Porque… de chillonas religiosidades de cartón (sea por el lado fantástico-sentimental o por el racionalista-manualístico) no andamos escasos, digan lo que digan. Pero alguien cuyo contacto te haga sentir nítidamente eso, que en su boca la palabra sobrenatural suene rotunda, llena de sentido – natural. ¿Uds se lo imaginan? Yo, apenas. Y, sin pensarlo mucho, diría que no conozco a nadie (pero conozco muy poca gente, eso también verdad). Y de mí, ni hablemos.
Alguno podrá objetarme que para un cristiano debería haber elogios más preciados. Que lo que dice Thibon de Simone, incluso dándolo por justo, no es más que una especie de brillantez, un tipo de talento, sea congénito o adquirido. Pero que lo que importa no es eso, lo que importa es ser santo. Y quizás salga citándome a Castellani (y a Kierkegaard) con aquello de que el genio no tiene nada que ver con la santidad…
Sí, está bien, pero
1) Castellani es, con toda probabilidad, eso… solamente: un genio; ni es un santo, ni es una autoridad (y sobre eso volveré pronto)
2) «santo» tiene varios significados; está el significado bajo, devocional-moralista, que ya nos ha hecho demasiado mal; está el significado alto, el del evangelio, que bien entendido prácticamente se identifica con el de cristiano; está el significado eclesial institucional, el de los canonizados por la Iglesia; y está finalmente el eclesial no institucional (estrechamente relacionado con todos los anteriores, sobre todo con el anterior), que se aplica a cristianos notorios que con su existencia han mostrado que se puede vivir el evangelio con plenitud, naturalidad y grandeza, y por eso sirven de modelo y de estímulo a sus hermanos -sobre todo a los contemporáneos. Según este último sentido se entiende que los santos deben tener cierta originalidad; y que a, tiempos nuevos, santos nuevos.

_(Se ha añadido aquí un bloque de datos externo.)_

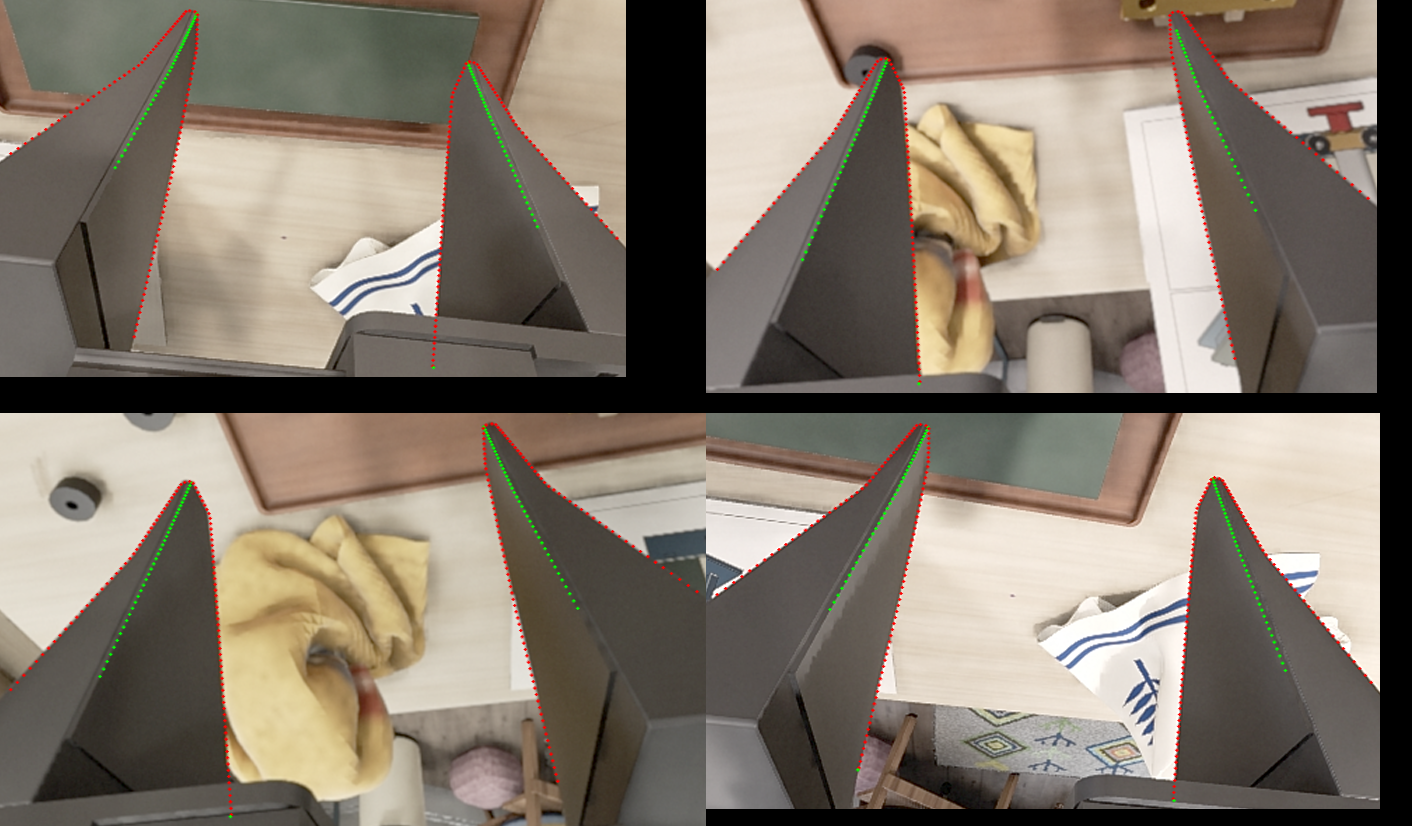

3) Y el mismo Castellani reconocía que a él los santos antiguos no le servían de mucho (se entiende que en el último sentido dicho); y que la mayoría de los santos canonizados en nuestros tiempos le parecían, en ese sentido, santos antiguos. (En esto como en todo, repito, Castellani está lejos de parecerme infalible; pero mucho más lejos está de parecerme inservible). Y él citaba a dos que tenía por «santos modernos»: Kierkegaard y Simone Weil.
De acuerdo, pues, en que lo que necesitamos son santos. Santos nuevos. Pero para mí van juntas las dos cosas, casi son lo mismo: sentir esta necesidad, y admirar con Thibon esa religiosidad natural de Simone, esa capacidad de tomar en los labios lo sobrenatural y que suene -hoy, siglo XXI- tan o más real que la otra realidad. Si no me engaño, es la misma sed.